Wang Ariel, Seeley Anna E, Sydes Matthew R, Jones Nicholas, de Lusignan Simon, Hobbs Fd Richard, McManus Richard J, Williams Marney, Sheppard James P
Nuffield Department of Primary Care Health Sciences, University of Oxford, Radcliffe Primary Care Building, Radcliffe Observatory Quarter, Oxford, OX2 6GG, UK.
Data for R&D, Transformation Directorate, NHS England, London, UK.
BMC Med Res Methodol. 2025 Jun 7;25(1):156. doi: 10.1186/s12874-025-02606-1.
Whilst interest in efficient trial design has grown with the use of electronic health records (EHRs) to collect trial outcomes, practical challenges remain. Commonly raised concerns often revolve around data availability, data quality and issues with data validation. This study aimed to assess the agreement between data collected on clinical trial participants from different sources to provide empirical evidence on the utility of EHRs for follow-up in randomised controlled trials (RCTs).
This retrospective, participant-level data utility comparison study was undertaken using data collected as part of a UK primary care-based, randomised controlled trial (OPTiMISE). The primary outcome measure was the recording of all-cause hospitalisation or mortality within 3 years post-randomisation and was assessed across (1) Coded primary care data; (2) Coded-plus-free-text primary care data; and (3) Coded secondary care and mortality data. Agreement levels across data sources were assessed using Fleiss' Kappa (K). Kappa statistics were interpreted using an established framework, categorising agreement strength as follows: <0 (poor), 0.00-0.20 (slight), 0.21-0.40 (fair), 0.41-0.60 (moderate), 0.61-0.80 (substantial), and 0.81-1.00 (almost perfect) agreement. The impact of using different data sources to determine trial outcomes was assessed by replicating the trial's original analyses.
Almost perfect agreement was observed for mortality outcome across the three data sources (K = 0.94, 95%CI 0.91-0.98). Fair agreement (weak consistency) was observed for hospitalisation outcomes, including all-cause hospitalisation or mortality (K = 0.35, 95%CI 0.28-0.42), emergency hospitalisation (K = 0.39, 95%CI 0.33-0.46), and hospitalisation or mortality due to cardiovascular disease (K = 0.32, 95%CI 0.19-0.45). The overall trial results remained consistent across data sources for the primary outcome, albeit with varying precision.
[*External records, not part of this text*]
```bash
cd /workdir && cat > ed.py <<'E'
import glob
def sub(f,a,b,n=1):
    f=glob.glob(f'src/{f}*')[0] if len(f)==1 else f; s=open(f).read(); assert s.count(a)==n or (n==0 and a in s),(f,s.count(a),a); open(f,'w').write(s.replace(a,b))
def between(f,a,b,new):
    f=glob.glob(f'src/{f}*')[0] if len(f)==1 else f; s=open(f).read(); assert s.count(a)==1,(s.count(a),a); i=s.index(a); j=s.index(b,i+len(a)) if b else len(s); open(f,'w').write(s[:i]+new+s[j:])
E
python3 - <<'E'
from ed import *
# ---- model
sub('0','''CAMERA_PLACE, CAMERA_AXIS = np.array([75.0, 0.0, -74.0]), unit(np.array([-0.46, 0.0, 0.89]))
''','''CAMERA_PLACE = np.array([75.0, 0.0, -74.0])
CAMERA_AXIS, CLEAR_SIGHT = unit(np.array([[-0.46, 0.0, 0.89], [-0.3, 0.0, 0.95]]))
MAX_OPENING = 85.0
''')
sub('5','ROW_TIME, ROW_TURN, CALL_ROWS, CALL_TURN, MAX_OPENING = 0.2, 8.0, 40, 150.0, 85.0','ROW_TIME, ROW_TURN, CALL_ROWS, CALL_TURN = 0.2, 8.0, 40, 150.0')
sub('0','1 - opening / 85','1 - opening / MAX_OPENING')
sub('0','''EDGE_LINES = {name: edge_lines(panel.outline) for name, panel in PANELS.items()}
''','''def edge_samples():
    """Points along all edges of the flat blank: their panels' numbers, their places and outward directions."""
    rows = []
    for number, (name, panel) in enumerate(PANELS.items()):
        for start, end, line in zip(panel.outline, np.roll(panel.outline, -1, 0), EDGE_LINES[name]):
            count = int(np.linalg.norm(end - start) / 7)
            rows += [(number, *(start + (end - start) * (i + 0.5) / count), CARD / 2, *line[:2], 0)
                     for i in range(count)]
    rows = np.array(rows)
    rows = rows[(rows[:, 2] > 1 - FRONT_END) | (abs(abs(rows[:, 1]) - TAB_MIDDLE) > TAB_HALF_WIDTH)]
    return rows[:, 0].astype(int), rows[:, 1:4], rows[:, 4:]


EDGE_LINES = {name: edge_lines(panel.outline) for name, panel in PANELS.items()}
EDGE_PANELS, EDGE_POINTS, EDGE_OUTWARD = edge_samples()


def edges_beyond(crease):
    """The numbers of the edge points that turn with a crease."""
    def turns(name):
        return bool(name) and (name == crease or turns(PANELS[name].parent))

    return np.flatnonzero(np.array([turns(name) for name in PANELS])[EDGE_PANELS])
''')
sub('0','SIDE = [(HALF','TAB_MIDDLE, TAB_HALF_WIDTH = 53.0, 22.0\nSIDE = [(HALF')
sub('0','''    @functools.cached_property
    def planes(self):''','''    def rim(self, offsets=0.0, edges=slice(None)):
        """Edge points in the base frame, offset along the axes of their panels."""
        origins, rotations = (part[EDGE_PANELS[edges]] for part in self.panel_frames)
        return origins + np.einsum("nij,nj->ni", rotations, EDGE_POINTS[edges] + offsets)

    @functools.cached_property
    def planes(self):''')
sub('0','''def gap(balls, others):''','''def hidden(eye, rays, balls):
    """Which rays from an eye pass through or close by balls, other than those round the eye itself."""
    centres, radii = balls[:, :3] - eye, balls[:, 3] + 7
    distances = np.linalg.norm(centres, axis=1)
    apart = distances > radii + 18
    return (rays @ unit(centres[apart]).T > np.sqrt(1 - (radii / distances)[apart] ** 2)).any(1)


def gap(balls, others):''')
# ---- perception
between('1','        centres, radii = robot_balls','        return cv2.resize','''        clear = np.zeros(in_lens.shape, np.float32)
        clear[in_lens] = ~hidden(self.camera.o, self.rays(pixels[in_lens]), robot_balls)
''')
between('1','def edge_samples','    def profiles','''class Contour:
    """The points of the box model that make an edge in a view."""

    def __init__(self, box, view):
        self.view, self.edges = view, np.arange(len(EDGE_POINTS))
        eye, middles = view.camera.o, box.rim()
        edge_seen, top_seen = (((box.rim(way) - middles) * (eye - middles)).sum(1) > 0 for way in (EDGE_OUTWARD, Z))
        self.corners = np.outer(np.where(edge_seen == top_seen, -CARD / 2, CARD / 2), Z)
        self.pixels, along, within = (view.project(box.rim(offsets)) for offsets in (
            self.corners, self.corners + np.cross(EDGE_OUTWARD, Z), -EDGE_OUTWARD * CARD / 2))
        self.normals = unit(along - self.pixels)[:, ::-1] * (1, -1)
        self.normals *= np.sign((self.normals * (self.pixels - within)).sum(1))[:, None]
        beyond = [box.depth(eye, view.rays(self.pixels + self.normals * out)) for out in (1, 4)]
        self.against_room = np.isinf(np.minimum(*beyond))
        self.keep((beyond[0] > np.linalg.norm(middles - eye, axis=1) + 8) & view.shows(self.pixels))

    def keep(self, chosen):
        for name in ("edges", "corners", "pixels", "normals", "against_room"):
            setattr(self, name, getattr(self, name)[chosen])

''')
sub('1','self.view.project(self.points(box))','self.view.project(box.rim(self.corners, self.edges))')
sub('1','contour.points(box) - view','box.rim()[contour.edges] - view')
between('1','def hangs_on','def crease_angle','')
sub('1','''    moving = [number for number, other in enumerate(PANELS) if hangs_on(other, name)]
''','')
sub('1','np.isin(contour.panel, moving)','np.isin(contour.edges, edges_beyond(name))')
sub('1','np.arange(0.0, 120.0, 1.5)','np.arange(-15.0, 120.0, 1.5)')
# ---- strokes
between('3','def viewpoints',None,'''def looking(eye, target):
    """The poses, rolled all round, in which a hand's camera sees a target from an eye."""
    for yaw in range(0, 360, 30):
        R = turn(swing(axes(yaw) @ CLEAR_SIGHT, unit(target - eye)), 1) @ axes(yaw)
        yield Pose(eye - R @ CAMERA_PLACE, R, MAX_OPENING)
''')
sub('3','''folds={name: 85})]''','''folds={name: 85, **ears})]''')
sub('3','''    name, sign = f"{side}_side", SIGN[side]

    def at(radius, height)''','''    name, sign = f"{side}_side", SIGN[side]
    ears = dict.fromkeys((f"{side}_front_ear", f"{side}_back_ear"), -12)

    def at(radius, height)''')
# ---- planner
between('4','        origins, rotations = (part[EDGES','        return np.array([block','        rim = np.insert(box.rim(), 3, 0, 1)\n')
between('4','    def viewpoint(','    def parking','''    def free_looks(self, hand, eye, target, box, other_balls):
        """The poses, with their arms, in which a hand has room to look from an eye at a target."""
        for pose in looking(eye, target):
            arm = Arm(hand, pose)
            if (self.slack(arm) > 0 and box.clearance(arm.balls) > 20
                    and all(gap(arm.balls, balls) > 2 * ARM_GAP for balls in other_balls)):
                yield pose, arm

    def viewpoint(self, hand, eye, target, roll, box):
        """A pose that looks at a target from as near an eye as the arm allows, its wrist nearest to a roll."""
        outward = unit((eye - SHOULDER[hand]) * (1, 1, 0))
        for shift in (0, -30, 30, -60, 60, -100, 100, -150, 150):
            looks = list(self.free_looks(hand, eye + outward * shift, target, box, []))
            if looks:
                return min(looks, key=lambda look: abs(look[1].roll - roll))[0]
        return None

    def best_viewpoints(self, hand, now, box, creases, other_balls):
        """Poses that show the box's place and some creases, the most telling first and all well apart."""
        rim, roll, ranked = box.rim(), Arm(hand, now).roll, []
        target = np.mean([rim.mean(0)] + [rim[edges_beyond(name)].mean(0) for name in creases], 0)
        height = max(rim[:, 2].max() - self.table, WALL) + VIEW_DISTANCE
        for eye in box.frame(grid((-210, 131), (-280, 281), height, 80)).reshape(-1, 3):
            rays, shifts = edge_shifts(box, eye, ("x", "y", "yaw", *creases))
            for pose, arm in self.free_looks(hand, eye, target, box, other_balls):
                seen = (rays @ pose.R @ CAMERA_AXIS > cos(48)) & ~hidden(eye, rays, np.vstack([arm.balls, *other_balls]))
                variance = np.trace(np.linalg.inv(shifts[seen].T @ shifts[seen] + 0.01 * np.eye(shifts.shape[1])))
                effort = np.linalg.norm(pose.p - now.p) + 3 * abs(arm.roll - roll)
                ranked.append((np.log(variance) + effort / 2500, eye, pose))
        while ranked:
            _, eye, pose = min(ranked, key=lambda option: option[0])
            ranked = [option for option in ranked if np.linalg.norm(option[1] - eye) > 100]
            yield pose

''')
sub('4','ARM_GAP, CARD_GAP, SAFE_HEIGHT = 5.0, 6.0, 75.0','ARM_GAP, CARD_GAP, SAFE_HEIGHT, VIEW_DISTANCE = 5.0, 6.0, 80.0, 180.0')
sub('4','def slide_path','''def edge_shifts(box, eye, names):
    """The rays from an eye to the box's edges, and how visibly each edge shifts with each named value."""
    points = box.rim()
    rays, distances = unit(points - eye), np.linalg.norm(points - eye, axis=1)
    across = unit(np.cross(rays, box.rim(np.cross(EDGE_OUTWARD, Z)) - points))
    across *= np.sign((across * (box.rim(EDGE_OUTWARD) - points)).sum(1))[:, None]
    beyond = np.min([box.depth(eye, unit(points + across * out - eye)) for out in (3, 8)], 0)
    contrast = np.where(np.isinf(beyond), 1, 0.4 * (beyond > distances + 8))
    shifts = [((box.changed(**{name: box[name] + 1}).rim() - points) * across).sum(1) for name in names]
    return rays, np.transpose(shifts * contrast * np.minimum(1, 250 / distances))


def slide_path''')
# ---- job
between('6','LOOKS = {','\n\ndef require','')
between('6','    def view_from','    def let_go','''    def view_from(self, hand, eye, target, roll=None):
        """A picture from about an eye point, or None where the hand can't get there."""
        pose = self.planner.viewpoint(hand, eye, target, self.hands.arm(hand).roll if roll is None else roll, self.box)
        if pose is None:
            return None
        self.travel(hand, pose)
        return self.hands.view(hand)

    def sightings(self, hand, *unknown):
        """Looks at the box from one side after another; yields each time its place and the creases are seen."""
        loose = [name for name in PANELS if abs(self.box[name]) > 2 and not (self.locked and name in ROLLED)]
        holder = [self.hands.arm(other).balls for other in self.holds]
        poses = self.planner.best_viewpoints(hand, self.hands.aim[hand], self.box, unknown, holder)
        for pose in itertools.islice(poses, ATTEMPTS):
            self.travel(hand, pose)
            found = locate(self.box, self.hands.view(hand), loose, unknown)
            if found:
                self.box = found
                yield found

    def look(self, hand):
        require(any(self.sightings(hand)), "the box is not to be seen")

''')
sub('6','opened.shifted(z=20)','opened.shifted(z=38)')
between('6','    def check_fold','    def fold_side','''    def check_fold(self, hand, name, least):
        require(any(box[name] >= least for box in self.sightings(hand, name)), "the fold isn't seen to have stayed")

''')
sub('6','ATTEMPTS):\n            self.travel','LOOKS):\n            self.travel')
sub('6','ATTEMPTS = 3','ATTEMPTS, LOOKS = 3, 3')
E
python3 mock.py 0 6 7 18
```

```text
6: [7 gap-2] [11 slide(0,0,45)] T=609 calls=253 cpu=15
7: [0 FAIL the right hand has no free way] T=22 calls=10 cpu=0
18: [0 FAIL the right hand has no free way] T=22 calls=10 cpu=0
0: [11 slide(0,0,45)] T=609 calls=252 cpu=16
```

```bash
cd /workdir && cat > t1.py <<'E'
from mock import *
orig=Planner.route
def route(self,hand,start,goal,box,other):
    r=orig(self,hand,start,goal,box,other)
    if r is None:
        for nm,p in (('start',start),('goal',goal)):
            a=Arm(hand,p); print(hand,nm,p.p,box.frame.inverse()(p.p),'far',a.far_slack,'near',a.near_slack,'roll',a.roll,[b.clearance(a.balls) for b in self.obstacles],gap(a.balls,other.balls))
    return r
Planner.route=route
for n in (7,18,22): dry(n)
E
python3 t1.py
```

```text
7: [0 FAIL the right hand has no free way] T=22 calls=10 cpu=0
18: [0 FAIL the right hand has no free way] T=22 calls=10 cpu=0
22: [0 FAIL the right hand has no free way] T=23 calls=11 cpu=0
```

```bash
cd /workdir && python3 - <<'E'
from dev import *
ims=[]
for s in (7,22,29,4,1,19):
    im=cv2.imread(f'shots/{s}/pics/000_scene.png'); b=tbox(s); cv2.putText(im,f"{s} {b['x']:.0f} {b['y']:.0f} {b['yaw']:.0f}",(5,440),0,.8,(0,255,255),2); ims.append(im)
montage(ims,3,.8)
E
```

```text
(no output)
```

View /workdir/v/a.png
Significant discrepancies according to data sources were observed in recording of secondary care outcomes. Investigators should be cautious when choosing which data source(s) to use to measure outcomes in trials. Future work on linking participant-level data across healthcare settings should consider the variations in diagnostic coding practices. Standardised definitions for outcome measures when using healthcare systems data and using data from different data sources for cross-checking and verification should be encouraged.
随着利用电子健康记录(EHRs)收集试验结果,人们对高效试验设计的兴趣日益浓厚,但实际挑战依然存在。常见的担忧往往围绕数据可用性、数据质量以及数据验证问题。本研究旨在评估从不同来源收集的关于临床试验参与者的数据之间的一致性,以提供关于EHRs在随机对照试验(RCTs)随访中效用的实证证据。
本回顾性、参与者层面的数据效用比较研究使用了作为一项基于英国初级保健的随机对照试验(OPTiMISE)一部分收集的数据。主要结局指标是随机分组后3年内全因住院或死亡的记录,并在以下方面进行评估:(1)编码的初级保健数据;(2)编码加自由文本的初级保健数据;以及(3)编码的二级保健和死亡数据。使用Fleiss' Kappa(K)评估各数据源之间的一致性水平。Kappa统计量采用既定框架进行解释,将一致性强度分类如下:<0(差)、0.00 - 0.20(轻微)、0.21 - 0.40(一般)、0.41 - 0.60(中等)、0.61 - 0.80(实质性)和0.81 - 1.00(几乎完美)一致。通过重复试验的原始分析,评估使用不同数据源确定试验结果的影响。
在三个数据源中观察到死亡结局几乎完美一致(K = 0.94,95%CI 0.91 - 0.98)。对于住院结局,包括全因住院或死亡(K = 0.35,95%CI 0.28 - 0.42)、急诊住院(K = 0.39,95%CI 0.33 - 0.46)以及心血管疾病导致的住院或死亡(K = 0.32,95%CI 0.19 - 0.45),观察到一般一致(一致性较弱)。尽管精度有所不同,但主要结局的总体试验结果在各数据源之间保持一致。
在二级保健结局记录方面,根据数据源观察到显著差异。研究人员在选择用于衡量试验结局的数据源时应谨慎。未来关于跨医疗环境链接参与者层面数据的工作应考虑诊断编码实践的差异。应鼓励在使用医疗系统数据时对结局指标采用标准化定义,并使用来自不同数据源的数据进行交叉核对和验证。